В детстве я боялся южного ветра и даже ненавидел его. Но с пробуждением юности я его полюбил, полюбил, как бунтовщика, как отважного воина и предвестника дивной весны. Меня охватывало дивное чувство, когда я слушал, как он вступал в свою бешеную борьбу, вступал яростно, со смехом и в то же время со стоном, как с гудением и воем он мчался по тесным ущельям, сгибая своей могучей силой старые сосны и вырывая у них тяжкие стоны. Впоследствии я углубил свою любовь и приветствовал в южном ветре уже сладостный, прекрасный юг, из которого льются всегда потоки радости, тепла и красоты, чтобы разбиться затем о скалы и обессиленно иссякнуть, наконец, кровью на плоском холодном севере. Нет ничего более странно прекрасного, чем предчувствие такого южного ветра, охватывающее в это время всех жителей гор и особенно женщин, лишающее их сна и дивно возбуждающее их души. Это юг, пылко и страстно бросающийся всегда на грудь скудному, бедному северу и возвещающий занесенным снегом альпийским деревушкам, что на близких берегах пурпурных озер зацвели уже снова примулы, нарциссы и миндальные ветви.
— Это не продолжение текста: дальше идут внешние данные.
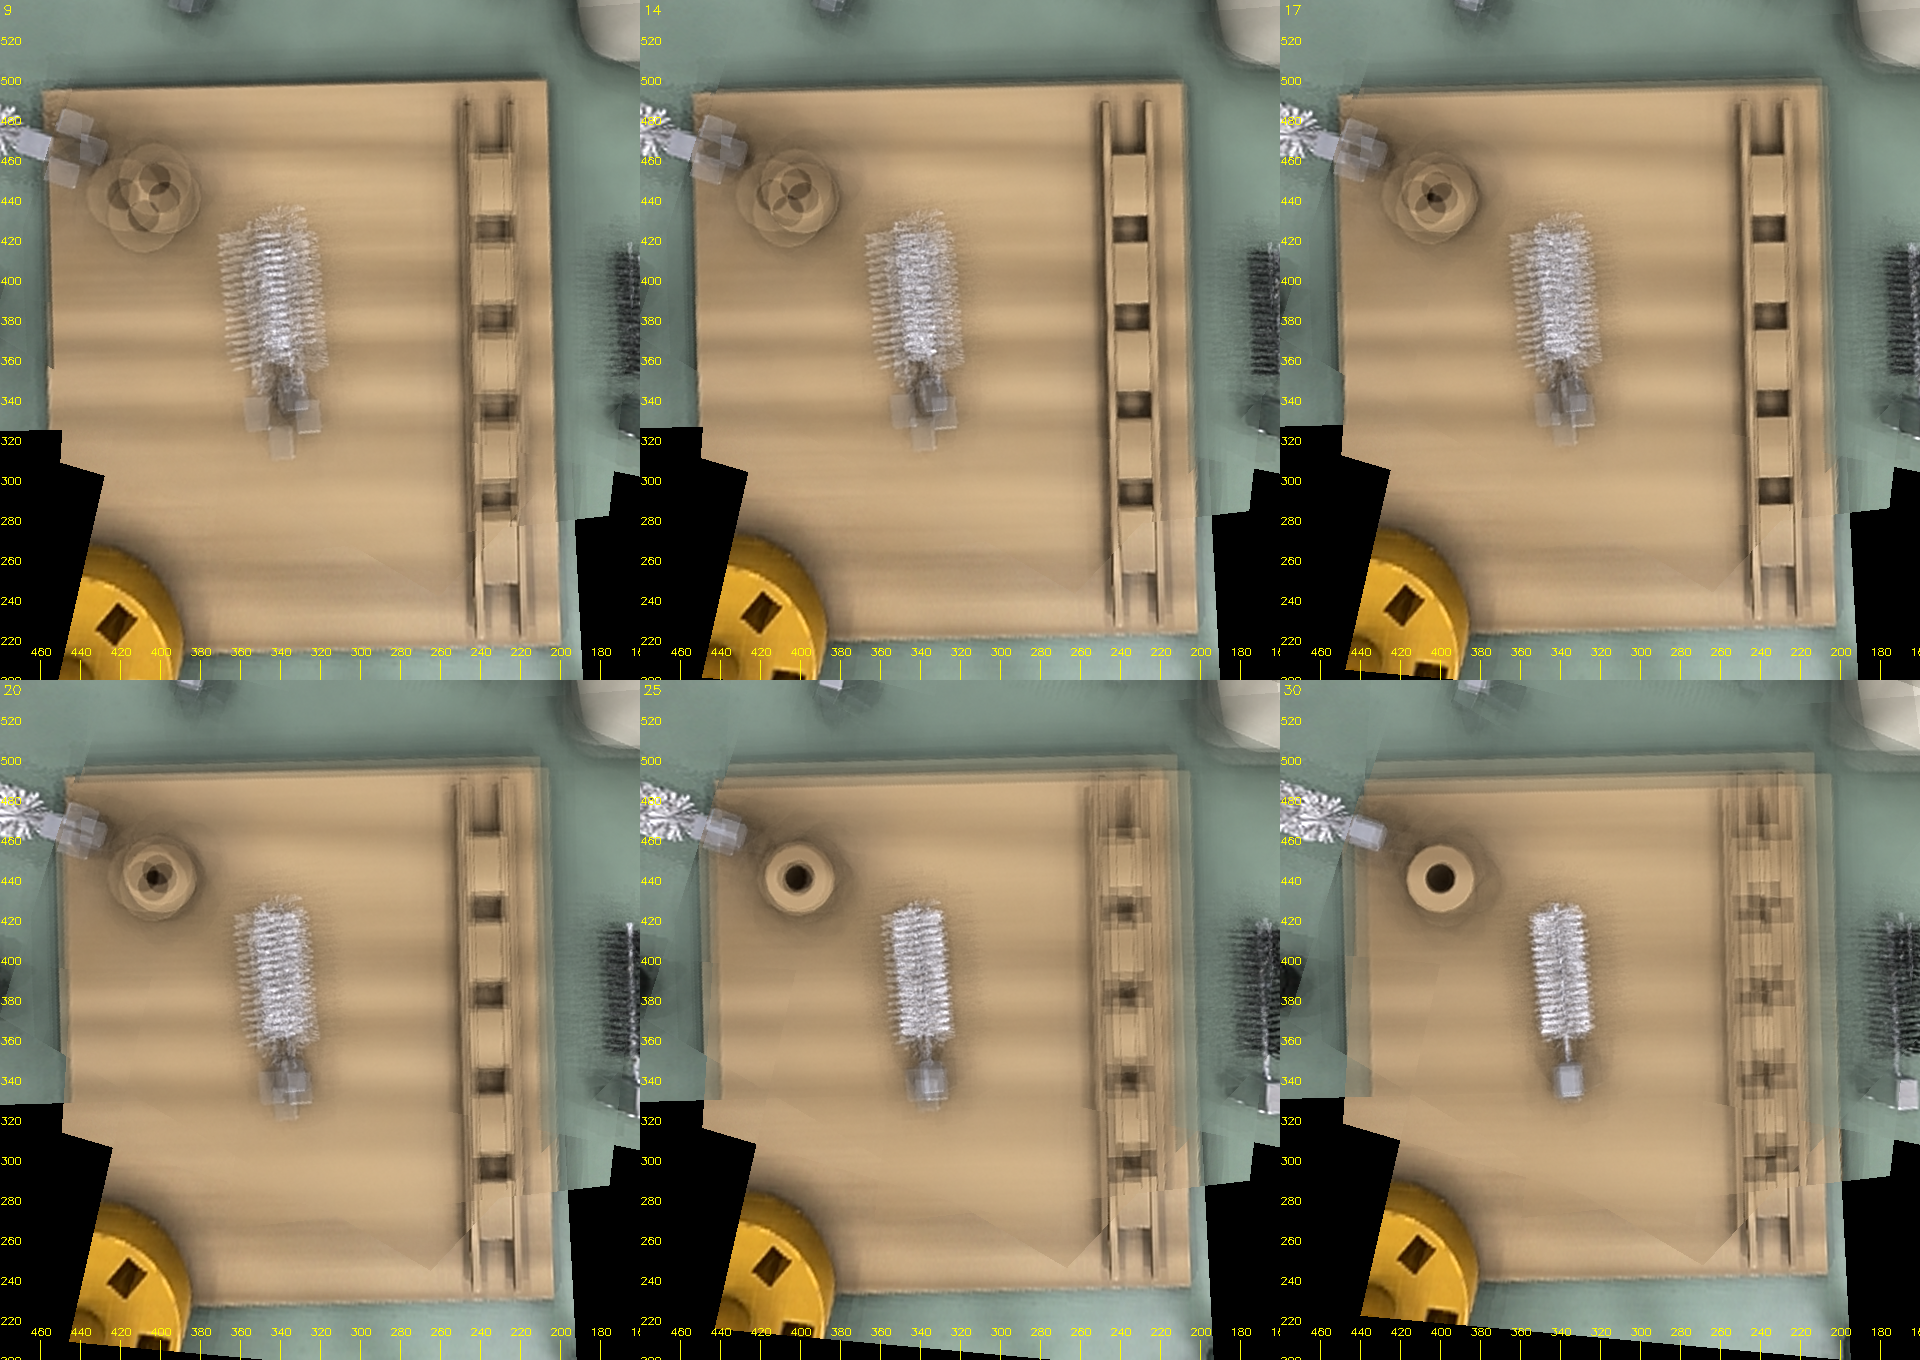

А потом, когда ветер стихает и растают последние грязные лавины, – потом наступает самое лучшее. По склонам гор ползут вверх пестреющие цветами, желтоватые лужайки; снежные вершины чисто и девственно сияют своей белизной; озеро становится прозрачно лазурным и теплым и отражает в себе солнце и легкие облака. Все это может целиком напомнить собою детство, а иногда и всю жизнь. Ибо все это громко и отчетливо говорит голосом Бога, и тот, кто слыхал его в детстве, уже не забудет его никогда, он будет вечно звучать сладостно, мощно и грозно, и человек никогда уже не освободится от его чар. Пусть тот, кто вырос в горах, всю жизнь изучает потом философию или historia naturalis, пусть открещивается он от старого Бога, – почуяв приближение южного ветра или заслышав лавину, он все равно вспомнит о Боге и смерти.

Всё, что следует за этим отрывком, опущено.